Atacisaurus Temporal range: Middle Eocene, Bartonian PreꞒ Ꞓ O S D C P T J K Pg N ↓

Scientific classification
- Domain: Eukaryota
- Kingdom: Animalia
- Phylum: Chordata
- Class: Reptilia
- Clade: Archosauria
- Order: Crocodilia
- Family: Gavialidae
- Genus: †Atacisaurus Astre, 1931
- Species: †A. glareae
- Binomial name: †Atacisaurus glareae Astre, 1931

= Atacisaurus =

- Genus: Atacisaurus
- Species: glareae
- Authority: Astre, 1931
- Parent authority: Astre, 1931

Extinct genus of reptiles

Atacisaurus is an extinct dubious genus of gavialoid crocodylian. Fossils have been found in the Grès de Carcassonne Member of the Sables du Castrais Formation in Laure-Minervois, France that date back to the Middle Eocene.

== Discovery and naming ==
The holotype, discovered in 1919 by M. Finestres in Laure-Minervois and previously housed at the Société d'Etudes Scientifiques de l'Aude, is an anterior portion of a mandible which is now lost, and MHNT.PAL.2012.0.49, a partial skull from a different specimen is also known, which was donated to the History Museum of Toulouse in 1873 by Henri de Sévérac; MHNT.PAL.2012.0.49 has since been partially prepared at sometime between 1931 and 17 April 2016.

The type species, A. glareae, was named and described by Gaston Astre in 1931. A snout fragment from the History Museum of Tolouse was also described by Astre (1931), but can not be identified further than cf. Atacisaurus.

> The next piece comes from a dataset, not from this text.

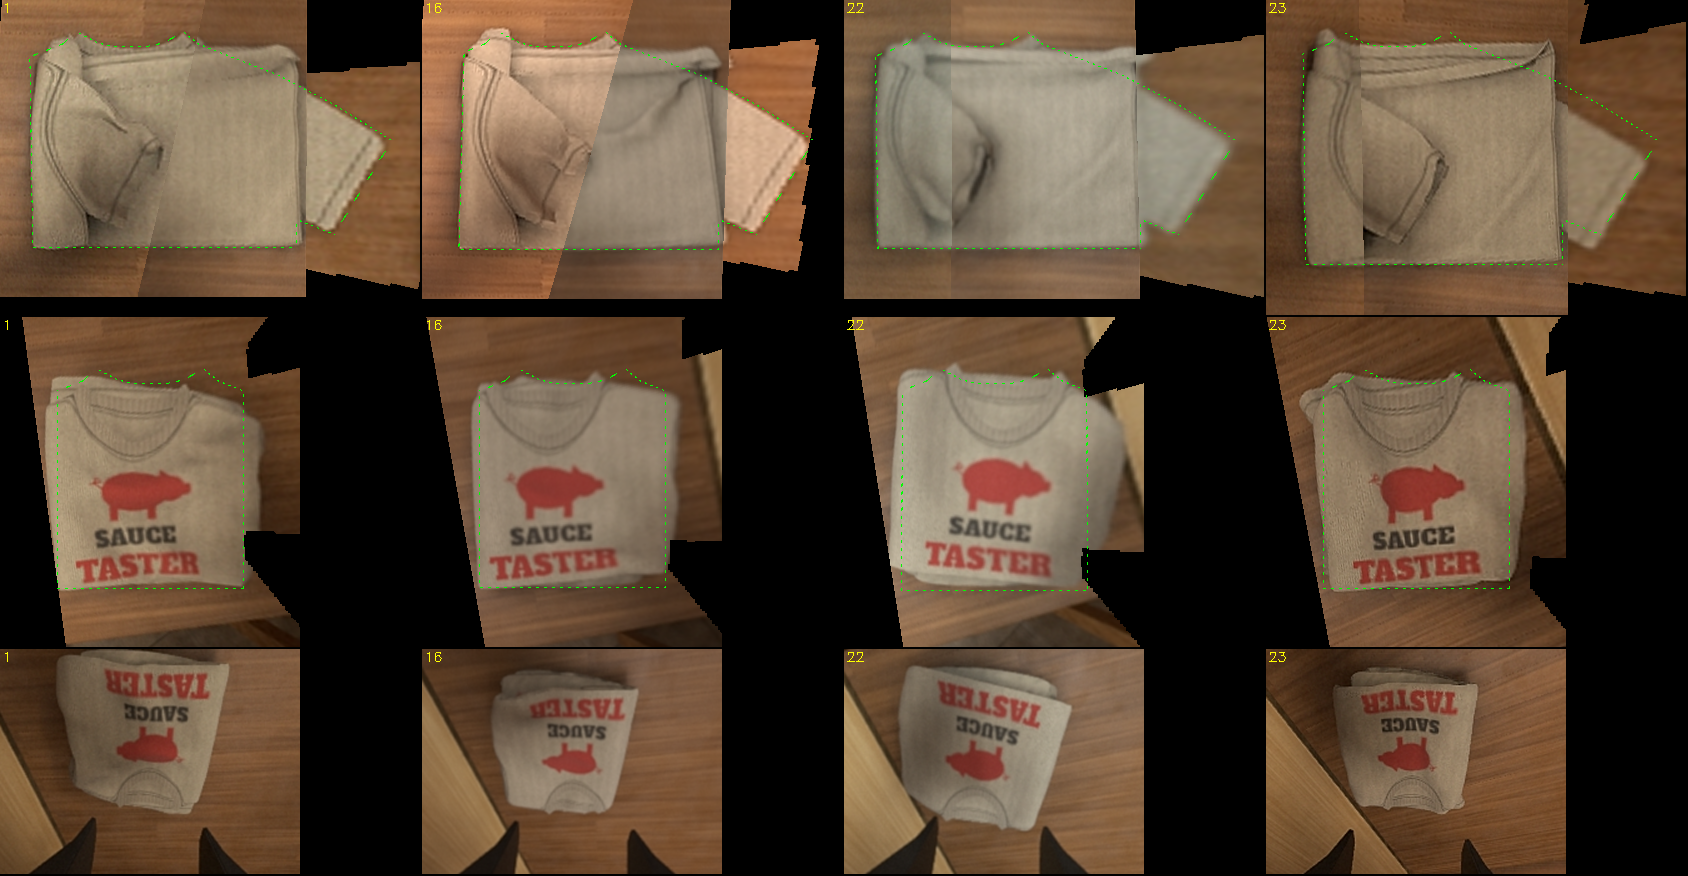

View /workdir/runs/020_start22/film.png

A second nominal species of this genus, Atacisaurus crassiproratus, was reclassified as a sebecosuchian in the 1990s, listed as cf. Iberosuchus by Ortega et al. (1996) before being recognized as distinct from Iberosuchus by Martin et al. (2023) and renamed Dentaneosuchus.

== Classification ==
Atacisaurus glareae has been considered synonymous with Pristichampsus rollinatii, Tomistoma, Crocodylus intermedius and Kentisuchus spenceri.

Although currently classified within Gavialidae, Atacisaurus has been suggested to have tentatively belonged within Tomistominae due to its resemblance to Megadontosuchus.